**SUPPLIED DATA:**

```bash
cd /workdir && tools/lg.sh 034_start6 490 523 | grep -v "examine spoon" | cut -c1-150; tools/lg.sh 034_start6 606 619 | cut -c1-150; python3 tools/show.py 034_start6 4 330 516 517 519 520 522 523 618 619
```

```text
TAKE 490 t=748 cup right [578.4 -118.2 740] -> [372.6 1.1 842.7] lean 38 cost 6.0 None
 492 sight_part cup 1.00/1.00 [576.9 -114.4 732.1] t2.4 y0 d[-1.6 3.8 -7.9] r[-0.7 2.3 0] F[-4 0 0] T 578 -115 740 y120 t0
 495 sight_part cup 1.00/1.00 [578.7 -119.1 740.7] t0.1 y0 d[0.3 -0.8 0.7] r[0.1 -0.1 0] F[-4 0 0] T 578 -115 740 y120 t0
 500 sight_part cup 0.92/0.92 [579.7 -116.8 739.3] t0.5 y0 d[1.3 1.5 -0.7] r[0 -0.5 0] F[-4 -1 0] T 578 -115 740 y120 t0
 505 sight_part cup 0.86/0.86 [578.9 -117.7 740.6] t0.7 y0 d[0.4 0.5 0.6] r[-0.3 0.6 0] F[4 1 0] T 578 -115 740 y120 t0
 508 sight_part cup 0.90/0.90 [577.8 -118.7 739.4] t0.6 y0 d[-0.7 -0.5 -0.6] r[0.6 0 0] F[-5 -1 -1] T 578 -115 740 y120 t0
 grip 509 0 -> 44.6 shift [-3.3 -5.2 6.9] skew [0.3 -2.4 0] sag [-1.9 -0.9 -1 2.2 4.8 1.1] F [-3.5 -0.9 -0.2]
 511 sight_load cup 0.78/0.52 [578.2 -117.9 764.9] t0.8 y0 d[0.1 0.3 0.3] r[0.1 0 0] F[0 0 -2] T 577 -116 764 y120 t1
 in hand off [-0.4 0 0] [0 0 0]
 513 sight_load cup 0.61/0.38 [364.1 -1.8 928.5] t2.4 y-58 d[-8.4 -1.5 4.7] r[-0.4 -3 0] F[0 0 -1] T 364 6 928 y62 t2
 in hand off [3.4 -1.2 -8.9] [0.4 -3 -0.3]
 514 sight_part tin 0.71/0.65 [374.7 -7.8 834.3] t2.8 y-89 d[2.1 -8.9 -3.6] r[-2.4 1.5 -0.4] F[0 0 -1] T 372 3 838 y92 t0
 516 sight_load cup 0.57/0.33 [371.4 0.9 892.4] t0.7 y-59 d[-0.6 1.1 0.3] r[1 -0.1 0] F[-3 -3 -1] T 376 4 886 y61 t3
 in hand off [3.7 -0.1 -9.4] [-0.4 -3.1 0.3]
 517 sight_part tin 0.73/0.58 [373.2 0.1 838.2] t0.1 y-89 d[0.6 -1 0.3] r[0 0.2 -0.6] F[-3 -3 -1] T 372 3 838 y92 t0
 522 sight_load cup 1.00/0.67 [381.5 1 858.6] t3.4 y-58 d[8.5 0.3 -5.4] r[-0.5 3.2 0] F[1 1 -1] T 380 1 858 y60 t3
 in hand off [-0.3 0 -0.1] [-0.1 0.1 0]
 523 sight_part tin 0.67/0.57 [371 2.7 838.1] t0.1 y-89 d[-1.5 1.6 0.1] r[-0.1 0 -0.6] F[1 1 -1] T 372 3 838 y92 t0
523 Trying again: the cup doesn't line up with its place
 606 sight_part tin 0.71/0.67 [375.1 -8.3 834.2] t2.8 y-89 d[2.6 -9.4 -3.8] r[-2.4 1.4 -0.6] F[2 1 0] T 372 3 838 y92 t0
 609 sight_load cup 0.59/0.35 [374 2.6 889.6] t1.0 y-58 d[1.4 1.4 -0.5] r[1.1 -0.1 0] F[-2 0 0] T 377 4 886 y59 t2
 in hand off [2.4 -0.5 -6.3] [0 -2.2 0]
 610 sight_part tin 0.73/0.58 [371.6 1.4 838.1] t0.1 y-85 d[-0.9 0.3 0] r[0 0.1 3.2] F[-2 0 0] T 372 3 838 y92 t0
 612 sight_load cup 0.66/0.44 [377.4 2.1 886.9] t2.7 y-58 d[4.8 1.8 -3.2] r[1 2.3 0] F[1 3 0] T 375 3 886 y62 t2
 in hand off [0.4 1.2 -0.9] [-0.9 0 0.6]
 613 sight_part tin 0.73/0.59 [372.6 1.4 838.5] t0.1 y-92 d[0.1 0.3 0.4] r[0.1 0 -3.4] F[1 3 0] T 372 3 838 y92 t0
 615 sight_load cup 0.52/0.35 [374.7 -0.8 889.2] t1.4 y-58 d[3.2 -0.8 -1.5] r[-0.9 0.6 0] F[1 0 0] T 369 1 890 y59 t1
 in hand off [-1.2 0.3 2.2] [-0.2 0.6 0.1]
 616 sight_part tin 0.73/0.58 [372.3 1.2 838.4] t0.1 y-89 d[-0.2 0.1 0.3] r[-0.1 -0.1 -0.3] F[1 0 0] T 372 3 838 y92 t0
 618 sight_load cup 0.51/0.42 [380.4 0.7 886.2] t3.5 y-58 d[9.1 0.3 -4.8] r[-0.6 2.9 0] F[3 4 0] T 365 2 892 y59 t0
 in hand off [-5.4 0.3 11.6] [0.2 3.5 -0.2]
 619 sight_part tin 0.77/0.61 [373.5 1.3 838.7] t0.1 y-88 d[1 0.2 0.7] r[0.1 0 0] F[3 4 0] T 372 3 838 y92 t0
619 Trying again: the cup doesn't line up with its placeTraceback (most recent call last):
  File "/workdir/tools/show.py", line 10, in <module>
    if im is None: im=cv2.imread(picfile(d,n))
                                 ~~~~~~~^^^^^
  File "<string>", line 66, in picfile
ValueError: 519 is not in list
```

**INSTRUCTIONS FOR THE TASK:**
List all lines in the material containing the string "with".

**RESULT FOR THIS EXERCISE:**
523 Trying again: the cup doesn't line up with its place
619 Trying again: the cup doesn't line up with its placeTraceback (most recent call last):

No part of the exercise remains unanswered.